つまり、この「ボケ」を重視する文化は海外では珍しく日本独特だったと考えられるのです。
そして、その原点は水墨画だと言えればいいのですがそれは分かりません。
しかしながら、これら2つにはものの表現の仕方として似たものを感じます。
なので、日本文化ではこうした表現が伝統的に好まれてきたとは言えるかもしれません。
この様に2つの間には表現技法に共通性があるのですが、楽しみ方でも見出せるのです。
例えば浮世絵の名所絵やインスタなどのSNSには、旅行という共通性があったりします。

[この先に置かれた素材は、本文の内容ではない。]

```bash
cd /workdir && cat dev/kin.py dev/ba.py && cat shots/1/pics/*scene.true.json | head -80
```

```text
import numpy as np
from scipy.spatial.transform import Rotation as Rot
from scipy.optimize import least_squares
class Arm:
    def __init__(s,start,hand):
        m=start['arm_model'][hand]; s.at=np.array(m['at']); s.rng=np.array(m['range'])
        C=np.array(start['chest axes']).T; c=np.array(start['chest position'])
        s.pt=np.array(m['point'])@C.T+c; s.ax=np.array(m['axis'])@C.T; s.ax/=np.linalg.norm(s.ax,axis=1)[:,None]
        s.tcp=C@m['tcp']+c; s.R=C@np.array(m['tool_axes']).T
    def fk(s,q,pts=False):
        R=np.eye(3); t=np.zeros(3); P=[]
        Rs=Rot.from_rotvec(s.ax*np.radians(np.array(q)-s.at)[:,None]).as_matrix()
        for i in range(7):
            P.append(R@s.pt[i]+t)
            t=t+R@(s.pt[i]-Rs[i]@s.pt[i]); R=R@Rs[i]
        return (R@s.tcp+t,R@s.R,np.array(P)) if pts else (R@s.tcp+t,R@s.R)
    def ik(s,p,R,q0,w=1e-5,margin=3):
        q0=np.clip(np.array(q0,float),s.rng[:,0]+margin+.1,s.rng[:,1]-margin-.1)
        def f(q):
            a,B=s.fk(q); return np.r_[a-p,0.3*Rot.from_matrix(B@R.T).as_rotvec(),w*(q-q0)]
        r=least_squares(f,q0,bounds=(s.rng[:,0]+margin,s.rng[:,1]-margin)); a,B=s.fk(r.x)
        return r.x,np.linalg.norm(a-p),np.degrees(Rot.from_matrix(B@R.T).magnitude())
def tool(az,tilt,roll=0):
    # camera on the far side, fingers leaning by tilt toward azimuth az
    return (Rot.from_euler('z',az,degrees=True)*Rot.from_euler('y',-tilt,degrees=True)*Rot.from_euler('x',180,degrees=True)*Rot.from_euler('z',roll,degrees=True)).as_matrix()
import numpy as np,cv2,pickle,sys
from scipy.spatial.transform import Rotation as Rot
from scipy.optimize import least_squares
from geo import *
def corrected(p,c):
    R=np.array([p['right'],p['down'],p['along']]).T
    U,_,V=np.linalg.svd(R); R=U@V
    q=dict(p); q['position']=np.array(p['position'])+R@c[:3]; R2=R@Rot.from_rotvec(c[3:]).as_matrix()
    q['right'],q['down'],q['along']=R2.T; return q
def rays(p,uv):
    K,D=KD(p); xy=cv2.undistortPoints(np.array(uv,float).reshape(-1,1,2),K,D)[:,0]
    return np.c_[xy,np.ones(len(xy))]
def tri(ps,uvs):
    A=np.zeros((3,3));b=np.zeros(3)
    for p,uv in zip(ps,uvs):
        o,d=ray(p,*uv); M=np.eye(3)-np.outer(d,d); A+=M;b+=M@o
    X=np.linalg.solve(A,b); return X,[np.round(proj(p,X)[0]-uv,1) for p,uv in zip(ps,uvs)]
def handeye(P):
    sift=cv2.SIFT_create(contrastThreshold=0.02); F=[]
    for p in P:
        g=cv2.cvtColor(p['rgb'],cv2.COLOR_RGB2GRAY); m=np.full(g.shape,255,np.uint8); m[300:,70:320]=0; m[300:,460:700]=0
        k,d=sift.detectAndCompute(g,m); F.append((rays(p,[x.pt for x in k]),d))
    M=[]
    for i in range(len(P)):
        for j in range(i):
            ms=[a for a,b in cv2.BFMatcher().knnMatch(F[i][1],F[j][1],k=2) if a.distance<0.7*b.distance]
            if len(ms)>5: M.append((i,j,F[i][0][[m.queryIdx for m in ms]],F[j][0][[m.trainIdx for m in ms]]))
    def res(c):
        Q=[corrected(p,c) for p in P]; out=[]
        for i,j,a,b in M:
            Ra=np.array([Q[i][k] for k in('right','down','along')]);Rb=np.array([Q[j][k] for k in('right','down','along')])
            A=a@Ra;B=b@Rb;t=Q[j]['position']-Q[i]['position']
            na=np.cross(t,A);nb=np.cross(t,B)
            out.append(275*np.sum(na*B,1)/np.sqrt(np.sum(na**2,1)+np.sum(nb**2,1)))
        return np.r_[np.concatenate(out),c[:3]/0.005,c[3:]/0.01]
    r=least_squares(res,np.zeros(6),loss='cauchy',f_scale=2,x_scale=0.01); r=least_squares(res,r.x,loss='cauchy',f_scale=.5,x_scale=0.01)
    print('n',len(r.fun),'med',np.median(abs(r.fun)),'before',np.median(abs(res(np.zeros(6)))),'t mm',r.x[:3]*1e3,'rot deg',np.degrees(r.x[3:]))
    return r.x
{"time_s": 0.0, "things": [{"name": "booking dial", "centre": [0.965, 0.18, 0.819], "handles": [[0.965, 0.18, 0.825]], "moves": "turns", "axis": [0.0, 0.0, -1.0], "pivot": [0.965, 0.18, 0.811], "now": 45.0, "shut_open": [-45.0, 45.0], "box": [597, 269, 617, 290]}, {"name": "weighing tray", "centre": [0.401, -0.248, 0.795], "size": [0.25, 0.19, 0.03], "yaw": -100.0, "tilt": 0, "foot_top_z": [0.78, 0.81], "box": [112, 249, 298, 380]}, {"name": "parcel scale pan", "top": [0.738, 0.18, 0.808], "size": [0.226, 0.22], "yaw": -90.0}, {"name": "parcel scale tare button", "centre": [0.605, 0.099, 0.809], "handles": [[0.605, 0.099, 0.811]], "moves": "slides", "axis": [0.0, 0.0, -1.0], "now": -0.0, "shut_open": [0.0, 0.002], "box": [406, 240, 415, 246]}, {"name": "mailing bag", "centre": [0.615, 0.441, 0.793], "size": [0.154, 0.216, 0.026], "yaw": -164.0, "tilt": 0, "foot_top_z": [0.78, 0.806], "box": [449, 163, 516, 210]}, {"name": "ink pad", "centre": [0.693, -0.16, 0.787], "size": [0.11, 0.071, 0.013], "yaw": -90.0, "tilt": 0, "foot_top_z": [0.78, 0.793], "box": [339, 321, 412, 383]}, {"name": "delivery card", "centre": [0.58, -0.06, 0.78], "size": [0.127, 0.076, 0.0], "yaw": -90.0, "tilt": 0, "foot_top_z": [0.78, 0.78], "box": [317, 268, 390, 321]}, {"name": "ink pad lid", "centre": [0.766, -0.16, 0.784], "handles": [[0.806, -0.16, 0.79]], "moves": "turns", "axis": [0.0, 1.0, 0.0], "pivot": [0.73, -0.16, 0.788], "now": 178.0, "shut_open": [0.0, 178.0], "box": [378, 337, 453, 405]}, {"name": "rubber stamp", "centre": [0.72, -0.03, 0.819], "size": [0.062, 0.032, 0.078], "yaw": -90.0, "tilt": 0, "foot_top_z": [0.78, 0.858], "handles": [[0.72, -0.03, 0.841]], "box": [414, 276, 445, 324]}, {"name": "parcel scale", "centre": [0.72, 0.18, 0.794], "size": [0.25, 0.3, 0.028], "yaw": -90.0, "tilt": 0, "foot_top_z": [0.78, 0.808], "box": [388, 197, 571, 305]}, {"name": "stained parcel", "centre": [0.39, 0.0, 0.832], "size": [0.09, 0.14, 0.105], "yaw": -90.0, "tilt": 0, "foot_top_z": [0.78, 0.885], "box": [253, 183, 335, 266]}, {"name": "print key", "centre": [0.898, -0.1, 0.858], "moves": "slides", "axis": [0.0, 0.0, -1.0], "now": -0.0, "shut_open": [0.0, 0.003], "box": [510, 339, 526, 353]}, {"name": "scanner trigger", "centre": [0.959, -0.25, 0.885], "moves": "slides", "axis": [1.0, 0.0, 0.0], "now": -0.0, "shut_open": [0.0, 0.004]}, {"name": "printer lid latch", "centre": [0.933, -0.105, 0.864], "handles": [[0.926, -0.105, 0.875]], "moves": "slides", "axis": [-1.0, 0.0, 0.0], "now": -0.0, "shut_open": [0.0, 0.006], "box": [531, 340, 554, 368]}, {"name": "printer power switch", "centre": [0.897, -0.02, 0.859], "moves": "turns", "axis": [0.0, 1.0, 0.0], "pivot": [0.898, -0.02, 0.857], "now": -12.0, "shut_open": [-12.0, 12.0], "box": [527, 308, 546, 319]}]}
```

まず、江戸時代後期になり政情が安定し街道が整備されるなどの条件が整ったため、庶民の間でも旅行が流行し始めました。
ただ、今ほど簡単に行ける訳でもなく行けたとしても一生に一度くらいだったと考えられます。
そのため、行った気分になれる名所絵が求められ発展していくこととなるのです。
有名な東海道五十三次や富嶽三十六景なども、そうした背景から生まれたと考えられます。
あるいは、それを基に思い出を振り返ったり、旅行の計画を立てていたりしたかもしれません。
やはり、こうした楽しみ方には今と変わらないものを感じます。
さて、ここまで見てきた通り写真と絵画には意外と共通性を見出せることがあるのです。
具体的な形あるものに仕上げる方法は時代によって変われども、その根底を成す文化や物の見方はある程度連続している為でしょう。
こうした変遷をみると、目の前にあるものの広がりをより感じられるので実に興味深いです。